Docent & University Of Louisville Culture Graduate Discusses Impact, Sociology & The Psychology Of Abraham Lincoln
Hidden away nestled between a major road and an expressway lies a hidden gem of pre-Civil War living called Farmington Plantation, which is registered as a National Historic Landmark. Important for the short time an impressionable lawyer named Abraham Lincoln stayed on its grounds…its sociology and culture seems to have deeply impacted him as he grew older. Docent Aline Meiman, who has lived in its vicinity on the edge of Louisville, Kentucky most of her life, spoke to The Buzz about its intricate history, its relevance to today and how it shows a perception into the mind of one Abraham Lincoln.
The Buzz: Can you talk about the idea of history you could touch, see, sense and feel at Farmington Plantation.

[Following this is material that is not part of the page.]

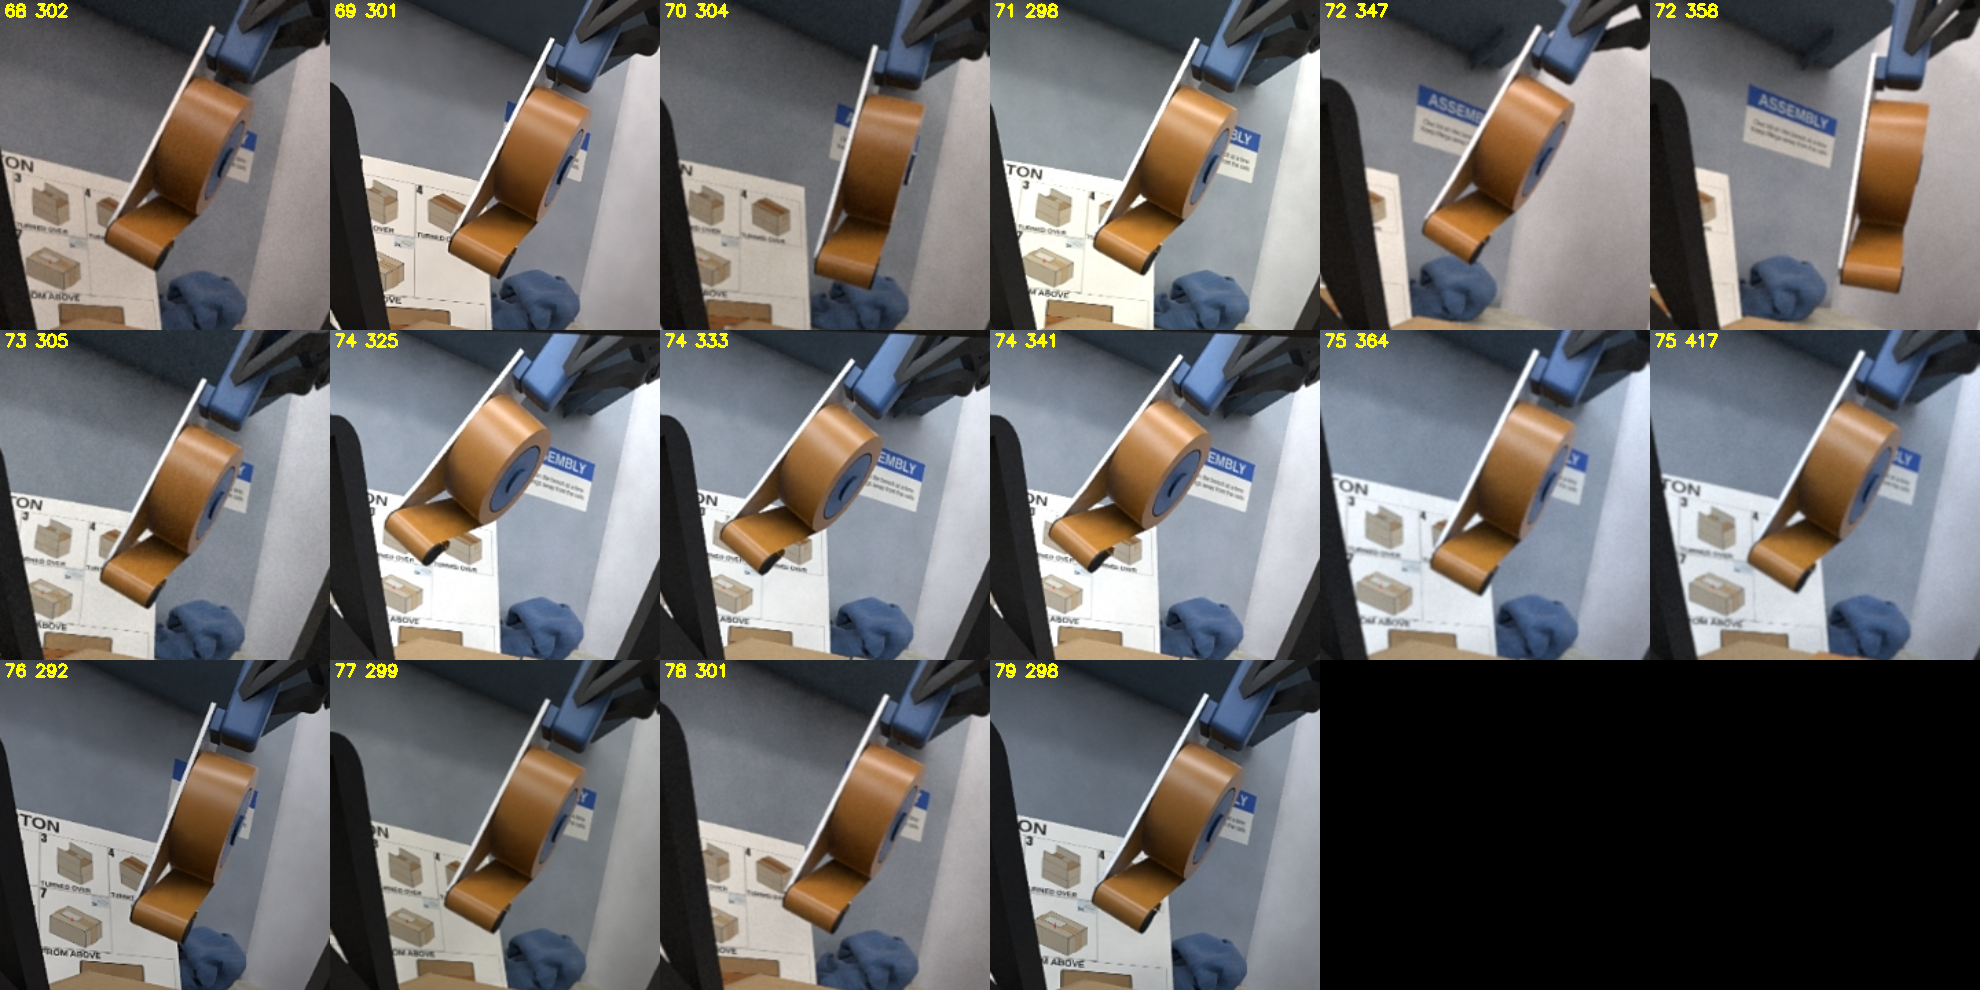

Aline Meiman: It's very important especially with....I'm going to focus on young people...to introduce them to a lifestyle that is unknown to them, [basically] coming into the house, turning on the lights, turning on the water and opening the refrigerator just from a cultural day-to-day living perspective. Coming to Farmington is opening a door to the past and it's important. It's important that we know where we came from so that we don't make some of the same mistakes that we made before. Or at least that we appreciate where we came from. For example, these people having 60 African American slaves to enable them to live in such a luxurious lifestyle [helps you to] appreciate the fact that it took that many people to live probably not as nicely as we live today without any help because we have computers, electricity, and all that sort of thing. Abraham Lincoln [also] stayed here for three weeks, and that it was a very important time in his life because he had never experienced a plantation with slavery. It probably did help change and solidify his perspective on slavery.
The Buzz: Can you talk how he ended up here?
AM: Joshua Speed [one of the sons of Farmington] met Abraham Lincoln I believe it was about five years earlier when Abraham Lincoln showed up in Springfield at a little mercantile he was running. Abraham Lincoln had just gotten his lawyer's license or [whatever] the equivalent of passing the bar was back then. He had come to Springfield to set up a law office and start his experiment of being a lawyer. He was buying bedding at this mercantile but the sad thing was Lincoln didn't even have the money [to pay for the bedding]. He was on a borrowed horse. So Joshua said, "Well, look. I have a big room upstairs. Why don't you stay with me, and by the end of the summer, you'll know whether your experiment in the law was worthwhile or not." Well, the two became fast friends and very, very close. I know that they had a lot of different gatherings with a lot of other local men in town. I like to think of it as like a spring-filled Algonquin Round Table.
The Buzz: The interesting thing is to look at the psychology of Lincoln when he comes here about dealing with society. You see it in that one room he stayed in as well as the reports of his almost manic depressive state.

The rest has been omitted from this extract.